Ministère de la défense

avis 20142616 - Séance du 4/09/2014

Maître X, conseil de Madame X, elle-même représentante légale de son fils Monsieur X, a saisi la commission d’accès aux documents administratifs, par courrier enregistré à son secrétariat le 4 juillet 2014, à la suite du refus opposé par le ministre de la défense à sa demande de communication des documents suivants concernant Monsieur X, fonctionnaire civil du ministère de la défense décédé le 27 avril 2005 et père de Monsieur X :
1) l’intégralité de son dossier nominatif ;
2) ses douze derniers bulletins de paie mensuels ;
3) ses douze derniers bulletins de paie mensuels à plein traitement ;
4) ses bulletins de paie sur une période de douze mois consécutifs à plein traitement ;
5) la convention liant le ministère de la défense aux organismes de prévoyance dont relevait Monsieur X ;
6) le relevé des cotisations versées à cet organisme de prévoyance par l’Etat et par Monsieur X.

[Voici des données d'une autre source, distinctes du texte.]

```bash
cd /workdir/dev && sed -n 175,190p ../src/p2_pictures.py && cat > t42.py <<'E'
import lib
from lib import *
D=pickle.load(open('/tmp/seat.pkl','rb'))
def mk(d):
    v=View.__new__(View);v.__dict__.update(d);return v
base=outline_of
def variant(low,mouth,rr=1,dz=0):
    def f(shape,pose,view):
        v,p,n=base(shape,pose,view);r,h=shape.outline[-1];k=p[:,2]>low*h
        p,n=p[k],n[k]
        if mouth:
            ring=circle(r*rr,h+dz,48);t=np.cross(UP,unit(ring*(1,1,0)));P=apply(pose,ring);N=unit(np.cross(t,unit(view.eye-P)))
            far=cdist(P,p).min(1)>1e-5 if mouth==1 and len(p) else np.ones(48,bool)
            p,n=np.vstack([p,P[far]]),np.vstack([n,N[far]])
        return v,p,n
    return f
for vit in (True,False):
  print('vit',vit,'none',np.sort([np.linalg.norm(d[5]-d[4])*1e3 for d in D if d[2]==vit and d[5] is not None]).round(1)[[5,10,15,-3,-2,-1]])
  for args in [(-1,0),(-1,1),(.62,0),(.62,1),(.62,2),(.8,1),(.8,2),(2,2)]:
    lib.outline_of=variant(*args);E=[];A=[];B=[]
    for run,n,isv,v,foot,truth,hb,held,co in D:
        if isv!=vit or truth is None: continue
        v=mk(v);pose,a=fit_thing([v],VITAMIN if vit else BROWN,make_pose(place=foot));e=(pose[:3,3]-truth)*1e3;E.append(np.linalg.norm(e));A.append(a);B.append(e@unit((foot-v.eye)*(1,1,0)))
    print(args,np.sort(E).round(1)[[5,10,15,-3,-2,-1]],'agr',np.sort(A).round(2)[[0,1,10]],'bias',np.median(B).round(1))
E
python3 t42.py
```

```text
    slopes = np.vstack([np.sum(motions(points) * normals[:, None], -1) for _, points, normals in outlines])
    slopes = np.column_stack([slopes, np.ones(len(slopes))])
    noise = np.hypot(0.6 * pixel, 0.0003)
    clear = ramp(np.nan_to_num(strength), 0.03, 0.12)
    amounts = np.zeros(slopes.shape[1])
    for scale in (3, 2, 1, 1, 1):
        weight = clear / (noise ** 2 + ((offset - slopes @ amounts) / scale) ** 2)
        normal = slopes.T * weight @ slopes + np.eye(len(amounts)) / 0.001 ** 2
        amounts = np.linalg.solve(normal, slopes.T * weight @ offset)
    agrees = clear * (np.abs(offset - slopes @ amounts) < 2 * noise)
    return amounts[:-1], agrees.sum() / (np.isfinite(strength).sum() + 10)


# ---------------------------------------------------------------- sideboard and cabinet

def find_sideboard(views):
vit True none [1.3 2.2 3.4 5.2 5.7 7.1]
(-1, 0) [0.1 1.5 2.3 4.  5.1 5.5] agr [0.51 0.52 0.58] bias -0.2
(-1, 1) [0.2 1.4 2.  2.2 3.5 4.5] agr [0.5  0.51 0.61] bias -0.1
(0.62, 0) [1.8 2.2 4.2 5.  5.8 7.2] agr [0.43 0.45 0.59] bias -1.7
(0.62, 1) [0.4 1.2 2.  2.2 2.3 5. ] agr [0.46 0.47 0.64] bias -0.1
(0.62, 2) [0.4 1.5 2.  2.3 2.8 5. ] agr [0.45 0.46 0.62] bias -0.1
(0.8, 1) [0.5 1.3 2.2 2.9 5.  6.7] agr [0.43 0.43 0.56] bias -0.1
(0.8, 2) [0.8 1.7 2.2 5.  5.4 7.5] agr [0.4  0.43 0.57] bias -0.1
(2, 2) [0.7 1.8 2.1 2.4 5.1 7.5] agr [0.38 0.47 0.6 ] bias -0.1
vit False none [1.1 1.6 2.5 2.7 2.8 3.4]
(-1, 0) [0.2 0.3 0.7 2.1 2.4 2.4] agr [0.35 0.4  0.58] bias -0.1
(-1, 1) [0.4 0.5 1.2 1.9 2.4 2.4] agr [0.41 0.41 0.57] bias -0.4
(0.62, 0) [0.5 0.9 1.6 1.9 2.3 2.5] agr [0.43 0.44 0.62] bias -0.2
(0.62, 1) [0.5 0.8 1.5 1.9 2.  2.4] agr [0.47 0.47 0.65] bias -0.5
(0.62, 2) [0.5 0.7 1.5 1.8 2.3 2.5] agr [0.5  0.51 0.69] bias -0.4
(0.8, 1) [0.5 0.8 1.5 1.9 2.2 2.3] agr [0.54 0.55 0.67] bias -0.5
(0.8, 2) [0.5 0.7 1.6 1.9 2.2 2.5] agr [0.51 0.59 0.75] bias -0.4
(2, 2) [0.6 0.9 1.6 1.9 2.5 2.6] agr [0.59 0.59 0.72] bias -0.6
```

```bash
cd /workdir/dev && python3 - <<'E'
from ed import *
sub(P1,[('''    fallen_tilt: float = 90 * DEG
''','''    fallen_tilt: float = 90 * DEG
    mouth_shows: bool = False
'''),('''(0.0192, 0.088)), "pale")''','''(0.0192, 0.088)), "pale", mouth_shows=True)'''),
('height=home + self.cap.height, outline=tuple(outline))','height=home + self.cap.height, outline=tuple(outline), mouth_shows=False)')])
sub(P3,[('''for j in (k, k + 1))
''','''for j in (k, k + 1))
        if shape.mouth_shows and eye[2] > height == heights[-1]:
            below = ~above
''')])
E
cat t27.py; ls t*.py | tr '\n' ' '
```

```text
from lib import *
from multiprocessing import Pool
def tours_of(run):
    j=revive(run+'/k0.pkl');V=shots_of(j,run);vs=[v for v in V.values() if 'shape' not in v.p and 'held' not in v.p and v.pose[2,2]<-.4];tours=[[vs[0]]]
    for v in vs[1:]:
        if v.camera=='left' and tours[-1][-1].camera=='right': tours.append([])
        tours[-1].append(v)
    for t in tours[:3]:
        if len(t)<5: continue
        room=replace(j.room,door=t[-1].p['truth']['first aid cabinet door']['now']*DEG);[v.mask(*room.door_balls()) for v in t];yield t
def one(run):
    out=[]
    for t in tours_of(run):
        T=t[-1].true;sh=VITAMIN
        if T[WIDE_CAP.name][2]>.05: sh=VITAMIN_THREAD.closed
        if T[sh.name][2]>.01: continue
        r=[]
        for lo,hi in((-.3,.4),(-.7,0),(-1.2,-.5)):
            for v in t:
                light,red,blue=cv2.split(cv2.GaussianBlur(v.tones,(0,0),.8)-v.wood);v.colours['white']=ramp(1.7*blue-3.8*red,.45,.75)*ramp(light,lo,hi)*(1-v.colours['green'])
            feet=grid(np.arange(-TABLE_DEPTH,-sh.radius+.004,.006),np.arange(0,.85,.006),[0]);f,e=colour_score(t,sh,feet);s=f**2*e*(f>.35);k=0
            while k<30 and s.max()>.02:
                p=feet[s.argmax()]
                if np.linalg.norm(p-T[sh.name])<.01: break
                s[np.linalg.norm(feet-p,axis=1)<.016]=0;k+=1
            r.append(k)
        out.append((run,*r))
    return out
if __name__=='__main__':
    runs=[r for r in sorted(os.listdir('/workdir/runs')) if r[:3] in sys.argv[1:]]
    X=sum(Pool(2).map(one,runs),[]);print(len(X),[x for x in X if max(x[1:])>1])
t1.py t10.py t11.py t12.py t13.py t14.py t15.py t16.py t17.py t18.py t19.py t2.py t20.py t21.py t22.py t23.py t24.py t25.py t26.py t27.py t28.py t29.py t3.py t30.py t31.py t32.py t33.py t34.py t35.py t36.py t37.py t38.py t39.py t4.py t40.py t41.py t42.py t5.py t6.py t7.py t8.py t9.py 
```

La commission, qui prend note de la réponse que lui a adressée le ministre de la défense, rappelle, s’agissant du point 1) de la demande, que le dossier d’un agent public n’est en principe communicable qu’au seul intéressé, en application des dispositions du II de l’article 6 de la loi du 17 juillet 1978, tant que les délais prévus au I de l’article L213-2 du code du patrimoine ne sont pas expirés. En cas de décès de l’intéressé, la commission considère qu’il y a lieu de distinguer selon la teneur des documents :
- les documents comportant des informations à caractère médical sont communicables, en application du dernier alinéa de l’article L1110-4 du code de la santé publique, auquel renvoie l’article L1111-7 du même code, aux ayants droit qui justifient de leur qualité et dont la demande est motivée par le souci de connaître les causes de la mort, de défendre la mémoire du défunt ou de faire valoir des droits, sauf dans le cas où la personne décédée s’est opposée, de son vivant, à une telle communication ;
- les autres documents ne sont en principe pas communicables aux ayants droit et proches, quels que soient les motifs de leur demande d’accès, à moins qu’ils ne soient directement concernés par tout ou partie de ces documents, ce qui leur confère dans ce cas à l’égard du ou des documents considérés la qualité d’« intéressé » au sens des dispositions du II de l’article 6 de la loi du 17 juillet 1978.

En l’espèce, la commission estime que la seule qualité d’ayant droit de Monsieur X, représenté par sa mère, Madame X, ne lui confère pas celle de personne intéressée à l’égard du dossier individuel de son père. La commission émet par suite un avis défavorable à la communication du dossier visé au point 1) de la demande. Elle rappelle en outre que le dossier de Monsieur X ne sera communicable à toute personne qui le demande qu’à l’expiration d’un délai de vingt-cinq ans à compter de son décès, pour les documents dont la communication met en cause le secret médical, et, pour les autres documents, d’un délai de cinquante ans à compter de la date du document sollicité ou du dernier document inclus dans le dossier, en application des 2° et 3° de l’article L213-2 du code du patrimoine. Un accès anticipé à ces documents peut être autorisé sur le fondement de l’article L213-3 du code du patrimoine.

La commission estime en revanche que les documents mentionnés aux points 2), 3), 4) et 6) de la demande sont communicables au demandeur.

La commission rappelle en effet, d’une part, que les bulletins de paie des agents publics comportent des mentions communicables à toute personne qui en fait la demande, en ce qui concerne les éléments de leur rémunération qui ne sont liés ni à leur situation familiale et personnelle, ni à l’appréciation ou au jugement de valeur porté sur leur manière de servir. D’autre part, la commission estime que le fils de Monsieur X est directement concerné tant par le relevé des cotisations de l’Etat à l’organisme de prévoyance dont relevait Monsieur X, que par les mentions des bulletins de paie de son père relatives à l’ensemble des éléments de rémunération sur lesquels sont assises les cotisations au régime de retraite additionnelle de la fonction publique, mis en place le 1er janvier 2005, en fonction desquelles sont calculés les points ouvrant droit au versement de prestations de réversions aux orphelins du fonctionnaire concerné. Ces deux types de documents sont nécessaires à l’intéressé pour faire valoir ses droits.

La commission émet donc un avis favorable sur les points 2), 3), 4) et 6) de la demande.

En ce qui concerne le point 5), la commission note que la convention passée entre le ministère de la défense et la mutuelle civile de la défense le 30 décembre 2009 est disponible sur Internet à l’adresse suivante : www.boc.sag.defense.gouv.fr (NOR DEFP095714X). Le document demandé ayant ainsi fait l’objet d’une diffusion publique, au sens de l’article 2 de la loi du 17 juillet 1978, la demande présentée par le demandeur est irrecevable sur ce point.